Some question about Spring force and Deformation

[Jenny_wui]

I have some basic question about spring force. The anchor position for spring is its equlibrium position. As the spring is stretched, when released, it is expected that it should come back to its equilibrim position. But I found when less force is applied, the new equilibrium position is a bit far from the original position of rest. The more force is applied, it comes closer to the original equilibrium position. Could anyone explain this behaviour with mathematics.
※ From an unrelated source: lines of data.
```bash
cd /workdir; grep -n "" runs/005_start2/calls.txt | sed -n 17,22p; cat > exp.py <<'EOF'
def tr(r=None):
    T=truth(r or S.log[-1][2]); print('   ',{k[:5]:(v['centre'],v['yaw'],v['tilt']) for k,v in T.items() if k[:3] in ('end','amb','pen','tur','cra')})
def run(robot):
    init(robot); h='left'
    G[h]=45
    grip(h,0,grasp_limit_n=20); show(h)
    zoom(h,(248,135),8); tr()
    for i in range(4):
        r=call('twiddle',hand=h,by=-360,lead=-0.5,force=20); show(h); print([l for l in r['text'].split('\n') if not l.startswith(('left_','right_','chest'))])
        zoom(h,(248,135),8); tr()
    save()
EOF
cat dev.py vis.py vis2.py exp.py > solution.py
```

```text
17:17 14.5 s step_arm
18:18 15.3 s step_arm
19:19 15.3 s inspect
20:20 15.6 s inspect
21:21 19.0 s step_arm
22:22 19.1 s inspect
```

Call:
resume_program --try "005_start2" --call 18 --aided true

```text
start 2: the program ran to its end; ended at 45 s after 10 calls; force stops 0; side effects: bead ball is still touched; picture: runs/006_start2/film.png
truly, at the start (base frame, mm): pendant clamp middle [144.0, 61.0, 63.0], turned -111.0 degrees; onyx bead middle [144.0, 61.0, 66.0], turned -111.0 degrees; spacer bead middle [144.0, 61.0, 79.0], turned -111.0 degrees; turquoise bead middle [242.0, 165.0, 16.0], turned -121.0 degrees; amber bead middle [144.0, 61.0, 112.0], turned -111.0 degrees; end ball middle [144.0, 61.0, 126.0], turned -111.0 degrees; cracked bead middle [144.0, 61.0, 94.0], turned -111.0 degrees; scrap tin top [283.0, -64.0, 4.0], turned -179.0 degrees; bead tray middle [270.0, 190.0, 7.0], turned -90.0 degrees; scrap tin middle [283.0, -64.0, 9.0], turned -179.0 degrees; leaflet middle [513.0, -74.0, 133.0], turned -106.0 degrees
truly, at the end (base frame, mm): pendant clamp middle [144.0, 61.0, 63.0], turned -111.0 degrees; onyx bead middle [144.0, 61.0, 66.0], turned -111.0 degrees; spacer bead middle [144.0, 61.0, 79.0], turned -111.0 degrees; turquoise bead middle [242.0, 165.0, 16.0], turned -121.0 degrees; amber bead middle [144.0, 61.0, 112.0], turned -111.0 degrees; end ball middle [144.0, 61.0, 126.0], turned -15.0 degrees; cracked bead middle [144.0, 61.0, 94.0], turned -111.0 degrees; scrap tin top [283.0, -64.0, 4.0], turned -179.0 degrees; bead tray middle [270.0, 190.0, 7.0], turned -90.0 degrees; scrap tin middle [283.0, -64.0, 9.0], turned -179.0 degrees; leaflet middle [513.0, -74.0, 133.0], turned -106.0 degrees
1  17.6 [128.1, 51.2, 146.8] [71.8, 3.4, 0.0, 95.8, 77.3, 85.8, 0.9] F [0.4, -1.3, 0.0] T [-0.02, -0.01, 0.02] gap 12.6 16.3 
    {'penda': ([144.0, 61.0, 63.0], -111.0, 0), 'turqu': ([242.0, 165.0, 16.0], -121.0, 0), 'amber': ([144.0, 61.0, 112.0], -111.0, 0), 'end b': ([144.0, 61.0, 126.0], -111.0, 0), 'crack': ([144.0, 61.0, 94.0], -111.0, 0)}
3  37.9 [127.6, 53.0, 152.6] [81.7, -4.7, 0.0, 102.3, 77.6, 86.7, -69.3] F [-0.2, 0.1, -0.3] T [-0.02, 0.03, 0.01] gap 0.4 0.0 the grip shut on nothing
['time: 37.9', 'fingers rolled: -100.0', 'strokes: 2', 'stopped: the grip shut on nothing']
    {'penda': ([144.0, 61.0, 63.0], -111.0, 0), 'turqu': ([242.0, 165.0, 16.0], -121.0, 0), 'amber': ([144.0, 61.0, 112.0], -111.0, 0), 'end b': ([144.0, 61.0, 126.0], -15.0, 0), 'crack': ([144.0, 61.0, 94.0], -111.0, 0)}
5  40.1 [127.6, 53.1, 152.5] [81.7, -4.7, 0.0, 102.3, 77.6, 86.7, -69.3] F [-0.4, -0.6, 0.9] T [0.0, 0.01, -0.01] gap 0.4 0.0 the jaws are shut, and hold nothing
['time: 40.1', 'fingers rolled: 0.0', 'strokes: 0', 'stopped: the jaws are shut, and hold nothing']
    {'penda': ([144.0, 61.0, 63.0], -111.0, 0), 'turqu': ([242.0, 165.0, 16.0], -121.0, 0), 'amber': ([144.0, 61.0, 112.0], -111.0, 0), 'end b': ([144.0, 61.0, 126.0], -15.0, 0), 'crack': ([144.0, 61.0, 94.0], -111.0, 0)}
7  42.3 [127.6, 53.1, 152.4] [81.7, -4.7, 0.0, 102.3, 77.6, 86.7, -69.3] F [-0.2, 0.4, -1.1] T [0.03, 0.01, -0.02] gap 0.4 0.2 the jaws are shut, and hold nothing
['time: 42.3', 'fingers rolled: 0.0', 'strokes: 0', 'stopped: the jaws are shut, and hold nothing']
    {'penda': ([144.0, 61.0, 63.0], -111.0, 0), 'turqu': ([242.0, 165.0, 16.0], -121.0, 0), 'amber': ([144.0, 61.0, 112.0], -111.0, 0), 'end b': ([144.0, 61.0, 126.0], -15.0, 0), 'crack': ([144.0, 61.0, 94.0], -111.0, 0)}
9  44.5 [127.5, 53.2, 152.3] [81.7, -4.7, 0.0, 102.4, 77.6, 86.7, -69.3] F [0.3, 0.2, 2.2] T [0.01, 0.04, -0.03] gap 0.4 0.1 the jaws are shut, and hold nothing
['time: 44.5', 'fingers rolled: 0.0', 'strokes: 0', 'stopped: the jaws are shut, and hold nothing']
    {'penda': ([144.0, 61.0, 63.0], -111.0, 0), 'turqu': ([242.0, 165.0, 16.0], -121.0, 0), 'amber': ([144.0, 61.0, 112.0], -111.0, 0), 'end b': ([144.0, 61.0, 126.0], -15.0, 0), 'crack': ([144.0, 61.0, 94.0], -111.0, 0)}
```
For a certain amount force if I always want the spring to be back in its original equilibrium position, what do I need to do?
Thanks every body in advance.

 

[Thaakisfox]

well could you give a bit more detailed description of what you did exactly? ws the spring hanging, and moving vertically? or was it on a horizontal table?
if it was on a horizontal table then most probably since you applied less force the friction on the table slowed it down.
But share your experiment with a bit more detail, and then I could help more.

 

[alxm]

Well, the simplest model of the force of a spring is Hooke's law, that the force is proportional to the displacement (stretching) of the spring. Hooke's law is usually only true for small displacements. -Springs cannot be stretched to any length or compressed to any length, the begin to deform, etc. A Hooke's law spring will continue to oscillate forever (harmonic oscillator), since there's no friction. The simplest way to include friction is to create a 'damped oscillator', where you have a term that represents friction, air-resistance, or whatever losses you may have, as giving rise to a force proportional to velocity. A damped oscillator will also return to its original position.

So to describe what you're seeing, you'd need a more accurate description of how the force on the string changes with displacement, and a more accurate description of how the friction/damping acts on the spring. You could model this in many ways, perhaps doing an expansion of spring's force in higher powers of x (with corresponding spring constants), and the friction in higher powers of v (and friction terms).

If you then balance the forces, as one does in deriving the equations for the harmonic/damped oscillators, you get an ordinary differential equation. But unlike the simpler models, there likely isn't an analytical solution to it. It'd be a non-linear ODE. One of the characteristics of these is that they often have many different equilibrium points, in other words, depending on how the system starts out (and it may be extremely sensitive to this, which is part of chaos theory), it can converge to different stationary points. So it's not entirely surprising that it may return to different points if compressed and released at different distances.

That's basically the best "mathematical" explanation I can give you, short of doing actual calculations. Basically, you've called our bluff. The reason why damped oscillators are taught in all the textbooks isn't because it's a great model of real-world springs, but because it's a model that happens to have a straightforward exact solution. But you see, as soon as you step off the path of neat idealizations and exactly-solvable models, even the simplest things can get quite complicated. Welcome to physics (and the forums)!

 

[Jenny_wui]

Thank you very much. Actually I am doing some programming in graphics. Here I have chosen some anchor point. As the distance from the anchor point increases, force increases and displacement takes place proportionately. But when in released position, it always stops a bit away from the anchor position. I am not doing any experiment. Just want to show something with programming. But I need to show that after release, it comes back to the original anchor position. How to fill in the gap? Could anyone suggest?